映画『ザ・バンド かつて僕らは兄弟だった』

  昨日、甲府のシアターセントラルBe館で、映画『ザ・バンド かつて僕らは兄弟だった』を見てきた。

 ロビー・ロバートソンの自伝を原作に、ザ・バンド(THE BAND)の誕生から1976年の解散ライブ『The Last Waltz』までの足跡を追ったドキュメンタリー映画。原題は『ONCE WERE BROTHERS:ROBBIE ROBERTSON AND THE BAND』。「ROBBIE ROBERTSON AND THE BAND」とあるように、ロビー・ロバートソンとその妻の視点からのTHE BANDの物語だった。

 僕がロックを聴き始めた1970年代の前半、THE BANDはすでに伝説のような存在だった。アメリカのルーツ・ミュージック、ロックンロール・カントリー・フォーク・R&Bなどを織りまぜたロックの創始者だった。ボブ・ディランのバックバンドとしての知名度も高かった。そのような音楽を生み出した彼らの生活スタイル、ウッドストックという地、ザ・バンドとボブ・ディランが借りていた家「ビッグ・ピンク」は、音楽雑誌などでよく記事にされていた。当時の僕たちは、彼らの音楽の総体を「知識」として受けとっていたように思う。

  今の若者が、彼らのデビュー曲的な位置づけである1968年の「ザ・ウェイト」(The Weight)を聴くとどう感じるだろうか。アメリカのルーツ・ロックとして普通に聞こえてくるかもしれないが、60年代の後半から70年代の前半の時代においては、斬新な音楽だった。「The Band on MV」のサイトから「The Weight (Remastered)」を紹介したい。冒頭部の歌詞も引用する。



 The Weight      作詞:Robbie Robertson

     I pulled into Nazareth, I was feelin' about half past dead
     Just need to find a place where I can lay my head
     'Hey, mister, can you tell me where a man might find a bed?'
      He just grinned and shook my hand and, 'No', was all he said

      Take a load off Fanny
      Take a load for free
      Take a load off Fanny
      And (and)(and)you put the load right on me
      ………

 俺はナザレにたどりついた
 半ば死んだように感じていた
 横になれるところが欲しかった
 「旦那、休めるところを教えてくれないか」
 彼はにやりと笑って握手して
 「ない」とだけ言った

 重荷を下ろせよ、ファニー
 自由に身軽になれよ
 重荷を下ろせよ、ファニー
 そうして重荷を俺に載せなよ

 この歌詞は難しい。自分なりに訳してみた。映画では、この「Nazareth」の意外な由来についても述べられている。『ザ・バンド かつて僕らは兄弟だった』を見終わった後「The Weight 」の歌詞を振り返ると、いろいろな思いが浮かんでくる。
 映像は当時分からなかったことを丹念に描いている。ロビー・ロバートソンの生い立ちと音楽に目覚める過程、ロニー・ホーキンス のバックバンドとして活動していた時代、ザ・ホークスの時代、ボブ・ディランとの出会いや酷評されたツアー。そしてザ・バンドの誕生と活躍の時代。メンバーの友情と確執。そして、そのすべては1976年の解散ライブ『The Last Waltz』に収束していく。
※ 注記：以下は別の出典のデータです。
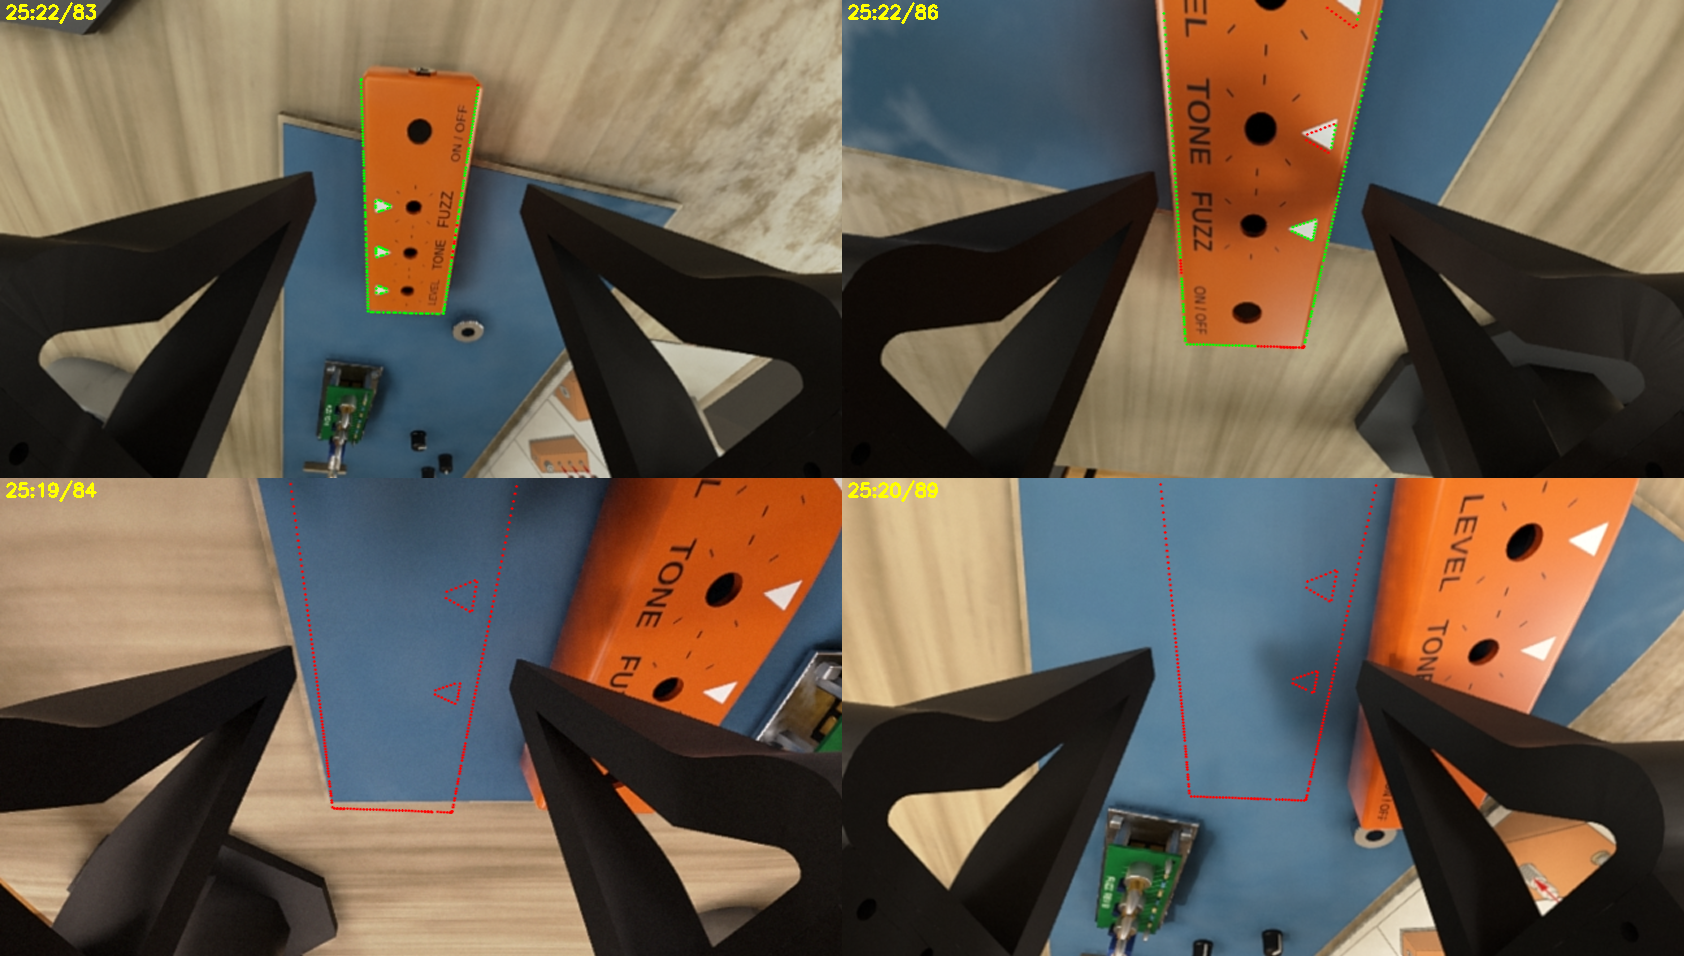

 僕のザ・バンドとの出会いは、彼らの単独作品というよりも、ボブ・ディランが1974年にリリースした『プラネット・ウェイヴズ』(Planet Waves)を通してだった。ボブ・ディランがザ・バンドと創り上げたこのアルバムは、いまだに僕が最も好きなディランの作品であり、ザ・バンドの音楽、演奏である。映画では、ディランがアサイラム・レーベルに移籍した裏話も語られていた。
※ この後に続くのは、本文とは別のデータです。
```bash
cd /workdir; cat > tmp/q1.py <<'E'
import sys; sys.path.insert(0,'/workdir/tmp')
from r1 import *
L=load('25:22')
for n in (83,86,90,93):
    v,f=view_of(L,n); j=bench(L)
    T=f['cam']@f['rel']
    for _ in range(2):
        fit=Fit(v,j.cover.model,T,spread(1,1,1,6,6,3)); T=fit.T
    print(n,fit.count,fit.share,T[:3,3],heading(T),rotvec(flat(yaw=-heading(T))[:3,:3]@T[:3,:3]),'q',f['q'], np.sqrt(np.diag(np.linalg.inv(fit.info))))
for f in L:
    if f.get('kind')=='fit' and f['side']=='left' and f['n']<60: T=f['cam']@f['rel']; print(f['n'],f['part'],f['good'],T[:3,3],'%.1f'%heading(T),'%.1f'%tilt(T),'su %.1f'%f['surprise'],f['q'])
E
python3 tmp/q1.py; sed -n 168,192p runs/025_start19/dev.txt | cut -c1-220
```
 映画を見ていくうちに、僕自身が四十数年前の70年代前半から半ばまでの「ロックの時代」にワープしていった。タイトルバックが流れると、しばらくの間、その残像が静かにまだ回っていて、今ここに、自分が戻りきれていない心持ちになった。

 リチャード・マニュエル、リック・ダンコ、リヴォン・ヘルムはすでに亡くなった。ロビー・ロバートソンとガース・ハドソンは健在である。この映画用にガース・ハドソンのインタビューも撮影されたそうだが、結局、使用されなかった。彼は沈黙を守ったのだろう。

 生き残った者の視点で、ロビー・ロバートソンはザ・バンドの歴史物語を綴る。他のメンバー四人からの視点はほとんどない。メンバー間の確執の真実は分からない。ロビー・ロバートソンは正しい人なのだろう。しかし、義しいのだろうか。その問いかけがずっと心に残っている。

 ロビー・ロバートソンその人というよりも、この映画の語り方そのものにある種の残酷さや非情さを感じた。バンドメンバーの生と死を分かつ「時」の残酷さ。あるはずの語られる物語が語られることはない。そのことを胸に刻んだ。

 それでもこの映画は「ロックの時代」の記録の一つとして見る価値がある。25日(木)までシアターセントラルBe館で上映される。